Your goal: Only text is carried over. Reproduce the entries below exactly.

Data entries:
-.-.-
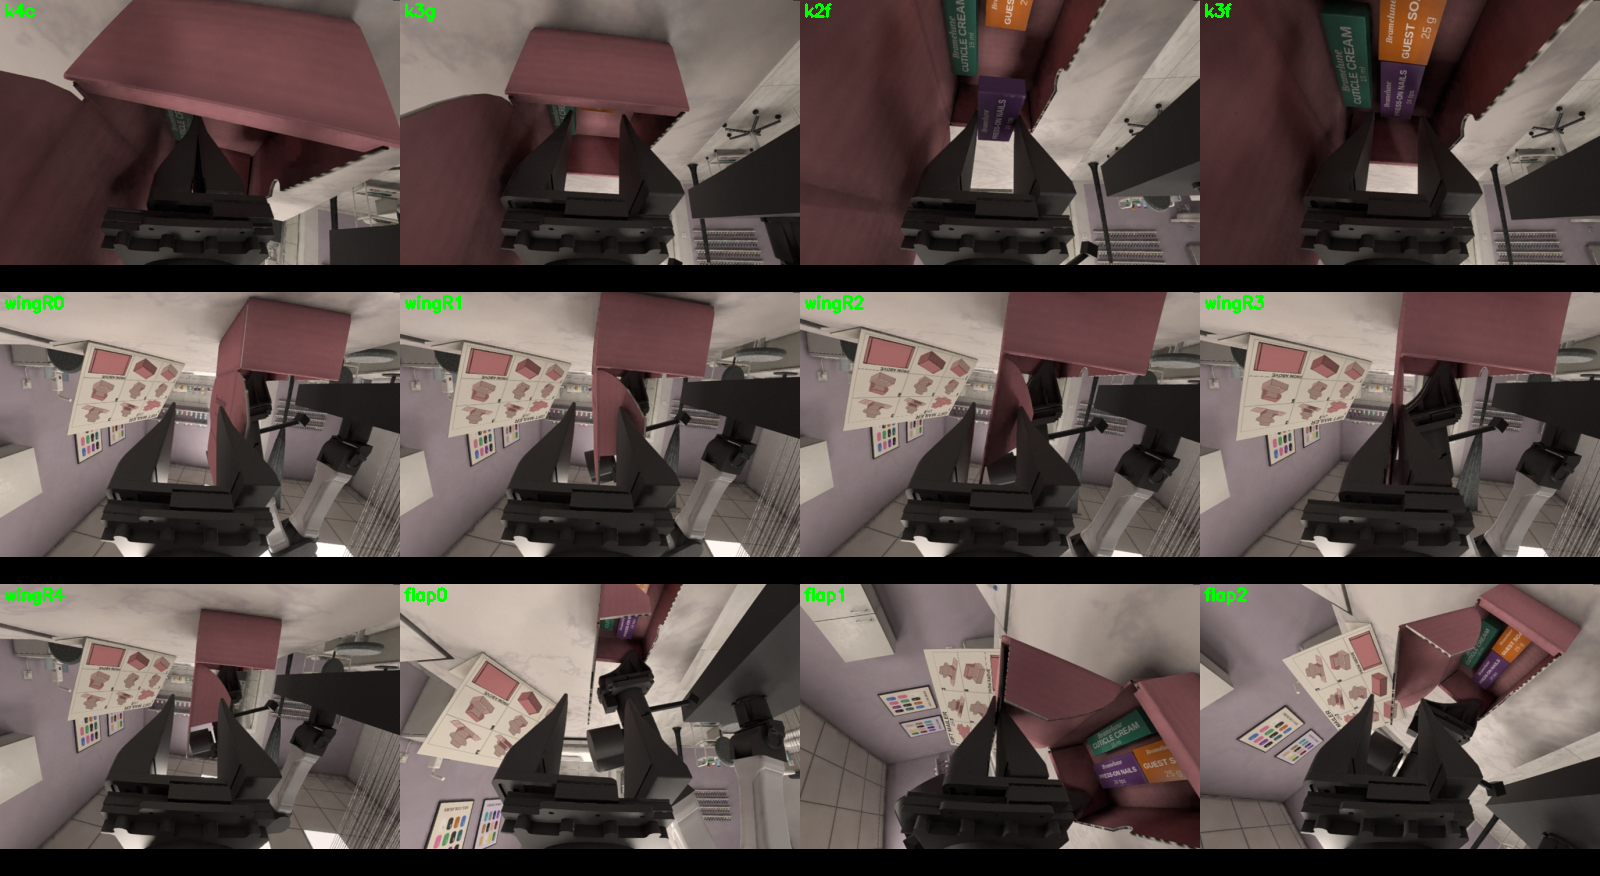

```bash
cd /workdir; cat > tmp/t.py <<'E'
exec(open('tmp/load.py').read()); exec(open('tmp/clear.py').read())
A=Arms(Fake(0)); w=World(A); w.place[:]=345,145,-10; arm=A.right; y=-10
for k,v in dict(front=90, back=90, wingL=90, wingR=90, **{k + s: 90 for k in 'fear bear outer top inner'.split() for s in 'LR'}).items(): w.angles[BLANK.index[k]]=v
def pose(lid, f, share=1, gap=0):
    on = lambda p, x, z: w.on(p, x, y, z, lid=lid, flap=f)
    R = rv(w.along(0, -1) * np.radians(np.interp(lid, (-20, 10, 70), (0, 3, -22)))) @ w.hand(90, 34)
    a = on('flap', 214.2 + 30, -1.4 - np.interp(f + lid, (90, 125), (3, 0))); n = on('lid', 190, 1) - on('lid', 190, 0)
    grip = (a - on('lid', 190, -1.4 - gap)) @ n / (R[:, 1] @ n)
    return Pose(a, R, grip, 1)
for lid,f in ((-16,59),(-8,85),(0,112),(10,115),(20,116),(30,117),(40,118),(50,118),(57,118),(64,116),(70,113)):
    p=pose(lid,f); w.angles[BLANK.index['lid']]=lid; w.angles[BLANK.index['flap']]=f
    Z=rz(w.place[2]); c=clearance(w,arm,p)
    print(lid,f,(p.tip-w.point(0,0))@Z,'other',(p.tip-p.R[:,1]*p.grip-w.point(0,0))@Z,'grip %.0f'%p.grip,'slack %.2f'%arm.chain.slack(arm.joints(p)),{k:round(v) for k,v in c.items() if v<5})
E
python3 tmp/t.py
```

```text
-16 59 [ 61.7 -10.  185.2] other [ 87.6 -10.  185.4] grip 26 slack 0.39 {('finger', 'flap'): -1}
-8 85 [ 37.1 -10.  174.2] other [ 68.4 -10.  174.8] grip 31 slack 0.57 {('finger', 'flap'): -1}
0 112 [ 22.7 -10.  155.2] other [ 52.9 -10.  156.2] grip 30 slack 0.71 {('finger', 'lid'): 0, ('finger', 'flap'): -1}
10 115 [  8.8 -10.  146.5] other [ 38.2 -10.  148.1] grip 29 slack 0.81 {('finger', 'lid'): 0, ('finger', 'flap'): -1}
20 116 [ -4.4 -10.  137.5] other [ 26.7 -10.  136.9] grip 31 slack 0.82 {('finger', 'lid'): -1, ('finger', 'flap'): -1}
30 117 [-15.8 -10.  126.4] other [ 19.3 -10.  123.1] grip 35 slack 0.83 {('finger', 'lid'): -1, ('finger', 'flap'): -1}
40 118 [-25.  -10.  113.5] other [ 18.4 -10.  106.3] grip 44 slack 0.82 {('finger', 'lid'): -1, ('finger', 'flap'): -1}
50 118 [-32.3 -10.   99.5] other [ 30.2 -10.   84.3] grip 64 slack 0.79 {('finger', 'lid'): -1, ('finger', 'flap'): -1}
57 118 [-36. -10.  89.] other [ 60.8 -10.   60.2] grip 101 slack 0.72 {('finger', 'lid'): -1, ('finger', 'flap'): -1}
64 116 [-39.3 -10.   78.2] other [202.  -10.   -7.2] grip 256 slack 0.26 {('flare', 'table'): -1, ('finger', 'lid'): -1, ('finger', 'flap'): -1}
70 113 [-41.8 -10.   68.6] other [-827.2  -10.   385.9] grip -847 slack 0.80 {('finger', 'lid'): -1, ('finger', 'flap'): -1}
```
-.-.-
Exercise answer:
```bash
cd /workdir; cat > tmp/t.py <<'E'
exec(open('tmp/load.py').read()); exec(open('tmp/clear.py').read())
A=Arms(Fake(0)); w=World(A); w.place[:]=345,145,-10; arm=A.right; y=-10
for k,v in dict(front=90, back=90, wingL=90, wingR=90, **{k + s: 90 for k in 'fear bear outer top inner'.split() for s in 'LR'}).items(): w.angles[BLANK.index[k]]=v
def pose(lid, f, share=1, gap=0):
    on = lambda p, x, z: w.on(p, x, y, z, lid=lid, flap=f)
    R = rv(w.along(0, -1) * np.radians(np.interp(lid, (-20, 10, 70), (0, 3, -22)))) @ w.hand(90, 34)
    a = on('flap', 214.2 + 30, -1.4 - np.interp(f + lid, (90, 125), (3, 0))); n = on('lid', 190, 1) - on('lid', 190, 0)
    grip = (a - on('lid', 190, -1.4 - gap)) @ n / (R[:, 1] @ n)
    return Pose(a, R, grip, 1)
for lid,f in ((-16,59),(-8,85),(0,112),(10,115),(20,116),(30,117),(40,118),(50,118),(57,118),(64,116),(70,113)):
    p=pose(lid,f); w.angles[BLANK.index['lid']]=lid; w.angles[BLANK.index['flap']]=f
    Z=rz(w.place[2]); c=clearance(w,arm,p)
    print(lid,f,(p.tip-w.point(0,0))@Z,'other',(p.tip-p.R[:,1]*p.grip-w.point(0,0))@Z,'grip %.0f'%p.grip,'slack %.2f'%arm.chain.slack(arm.joints(p)),{k:round(v) for k,v in c.items() if v<5})
E
python3 tmp/t.py
```

```text
-16 59 [ 61.7 -10.  185.2] other [ 87.6 -10.  185.4] grip 26 slack 0.39 {('finger', 'flap'): -1}
-8 85 [ 37.1 -10.  174.2] other [ 68.4 -10.  174.8] grip 31 slack 0.57 {('finger', 'flap'): -1}
0 112 [ 22.7 -10.  155.2] other [ 52.9 -10.  156.2] grip 30 slack 0.71 {('finger', 'lid'): 0, ('finger', 'flap'): -1}
10 115 [  8.8 -10.  146.5] other [ 38.2 -10.  148.1] grip 29 slack 0.81 {('finger', 'lid'): 0, ('finger', 'flap'): -1}
20 116 [ -4.4 -10.  137.5] other [ 26.7 -10.  136.9] grip 31 slack 0.82 {('finger', 'lid'): -1, ('finger', 'flap'): -1}
30 117 [-15.8 -10.  126.4] other [ 19.3 -10.  123.1] grip 35 slack 0.83 {('finger', 'lid'): -1, ('finger', 'flap'): -1}
40 118 [-25.  -10.  113.5] other [ 18.4 -10.  106.3] grip 44 slack 0.82 {('finger', 'lid'): -1, ('finger', 'flap'): -1}
50 118 [-32.3 -10.   99.5] other [ 30.2 -10.   84.3] grip 64 slack 0.79 {('finger', 'lid'): -1, ('finger', 'flap'): -1}
57 118 [-36. -10.  89.] other [ 60.8 -10.   60.2] grip 101 slack 0.72 {('finger', 'lid'): -1, ('finger', 'flap'): -1}
64 116 [-39.3 -10.   78.2] other [202.  -10.   -7.2] grip 256 slack 0.26 {('flare', 'table'): -1, ('finger', 'lid'): -1, ('finger', 'flap'): -1}
70 113 [-41.8 -10.   68.6] other [-827.2  -10.   385.9] grip -847 slack 0.80 {('finger', 'lid'): -1, ('finger', 'flap'): -1}
```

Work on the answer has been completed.